Design has been a central strategy claimed by the museum in its process of making memory work
visible to its attendant publics evolving into a South African cultural brand. Co-design within the
museum is aesthetically infused with sensitively curated exhibitions and a form of museumisation,
across two tangible sites of engagement, which imparts a unique visual language. The term design
became extraordinarily popular in contemporary Cape Town, where the city was - in 2014 -the World
Design Capital. Yet at the same time as design was being inscribed into the public imaginary, it was
simultaneously curiously undefined although influential in shifting representational aesthetics in the
city.

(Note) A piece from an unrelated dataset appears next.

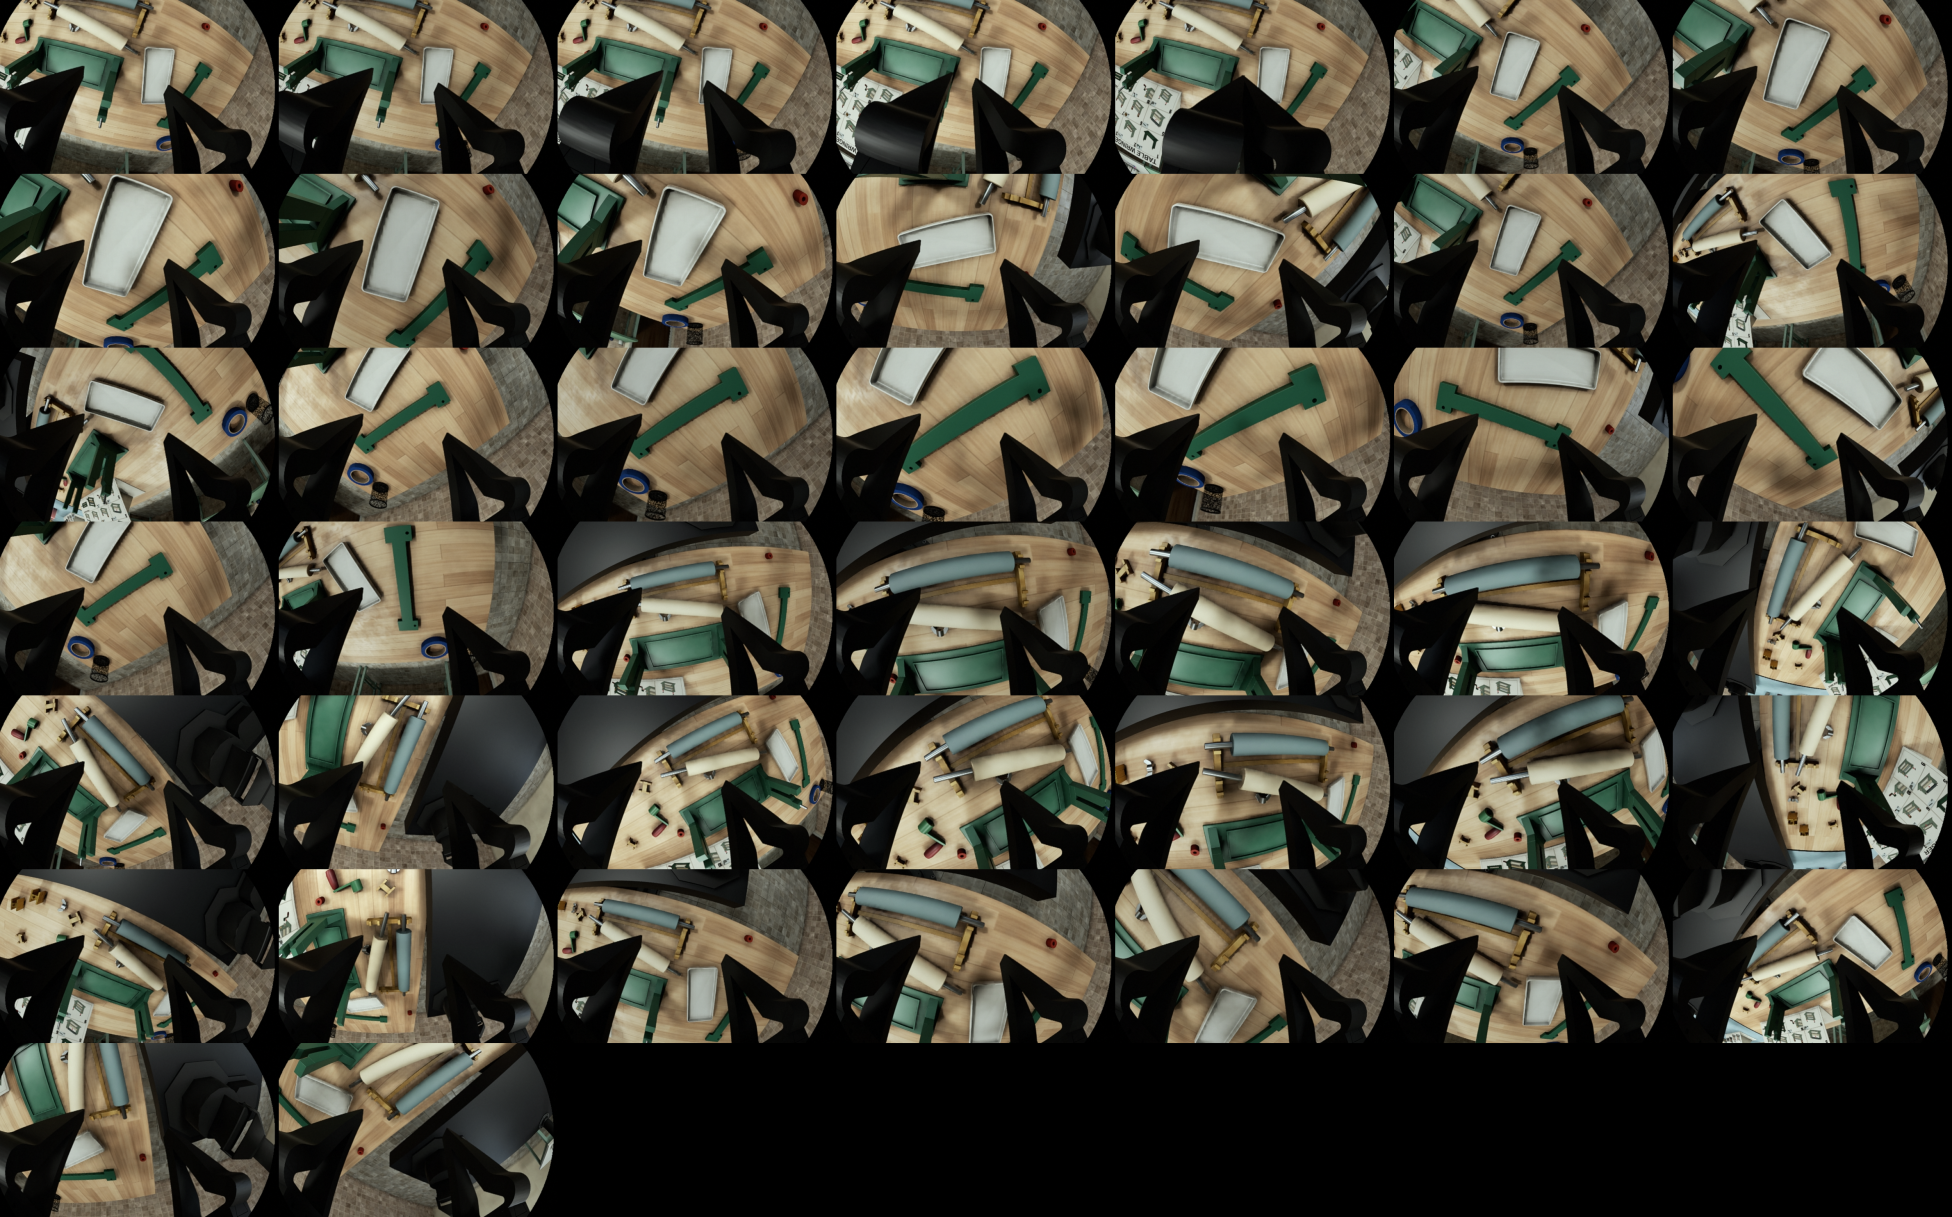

This research seeks to ask questions about this proliferation of interest in design and to examine
this through a close reading of the work of the District Six Museum situated near District Six. In
particular, micro and macro design elements are explored as socio-cultural practice in re-imagining
community in the city that grew out of resistance and cultural networks. Various design strategies or
frameworks of representation sought to stabilize and clarify individual and collective pasts enabling
and supporting ex-residents to reinterpret space after loss, displacement and separation and re-enter
their histories and the city. Post-apartheid museum design modes and methodologies applied by the
District Six Museum as museumisation disrupts conventional historiographies in the fields of art,
architectural and exhibition design, where the focus is placed on temporal chronologies, in a biographic
mode profiling examples of works and designers/artists. Instead, the research contextualises the work
of design as making in a more open sense, of exploring the very constructedness of the museum as a
space of method, selection, process and representation thereby asking questions about this reified term
design as method and practice. The designing ways of the District Six Museum contribute to
understanding idioms mediated through design frameworks allowing for a departure from the limited
ways design history has been written. Through an unlayering of projects, practices and an examination
of archival case studies, exhibition curation, the adaptive reuse of buildings and through institutional
rebranding my argument is that the particularities of the claims to design work at the District Six
Museum provide a rich case for relating to other contemporaneous processes of making apartheid’s
spatial practices visible as projects such as this claim community. Therefore seeking to demystify how
this community museum ‘making’ has been fashioned through an investment in various design
disciplines, forms and practices revealing the inherent complexity in doing so.